An employer interested in improving work place safety or productivity would not use drug testing. Performance degradation tests, easily administrable in less than a minute at the beginning of a shift, would show actual decreases in ability and would cost much less to use. Some of these are descendents of the old pursuit-rotor tests and may be administered with a small computer or keypad. Of course, this solution presents the problem of what a bus company would do if a substantial percentage of its drivers were incapacitated because of fights with their spouses or aching teeth.

In short, employment and school drug testing is an expensive feel-good propaganda effort with no beneficial effects. They should be stopped and replaced by ability testing in those positions in which safe performance is critical.

1 comment:

  1. Just had to submit myself to a mandatory pre-employment drug screening today, and still fairly fuming about it.
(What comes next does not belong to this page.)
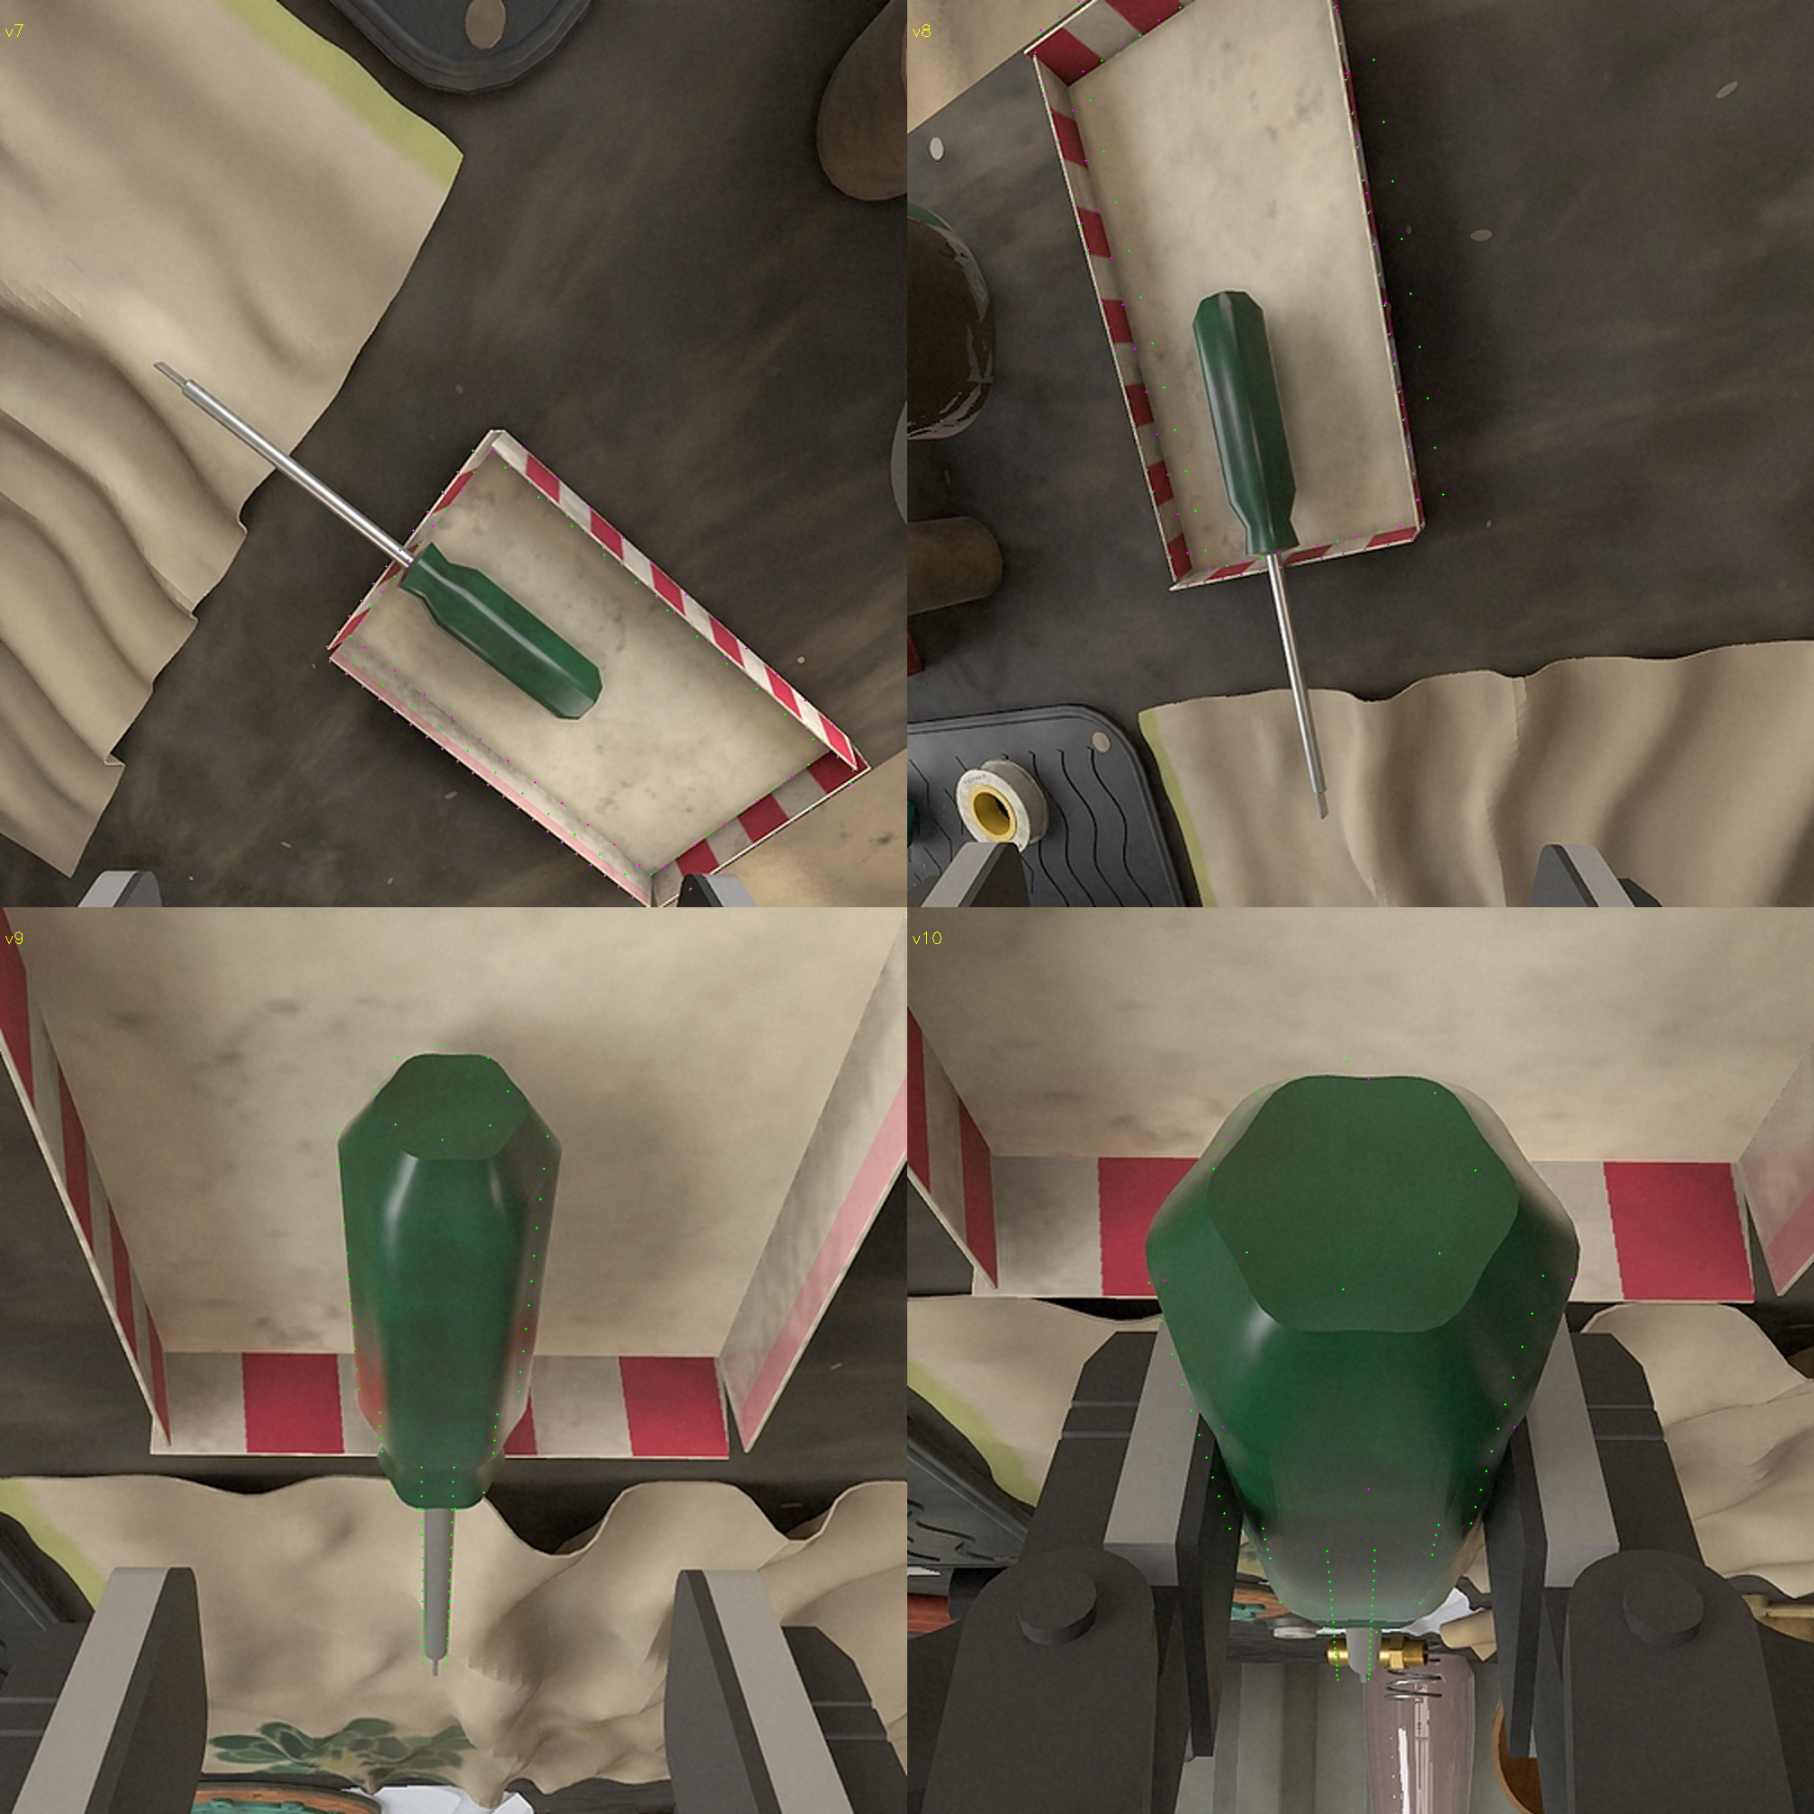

    On top of the idea of pre-employment drug screening not being effective, or perhaps fueling into it, is the concept that, while it is obviously not allowed to be drunk at work, there is no such prohibition against drinking a few beers on the weekend. In my last place of employment, it was practically bragged about.

    So how, then, can a urine analysis detect whether someone with marijuana in their system is abusing the drug, using it in the workplace, or merely treating it the way responsible people treat alcohol? What possible impact could smoking marijuana on friday and saturday night have the following monday morning?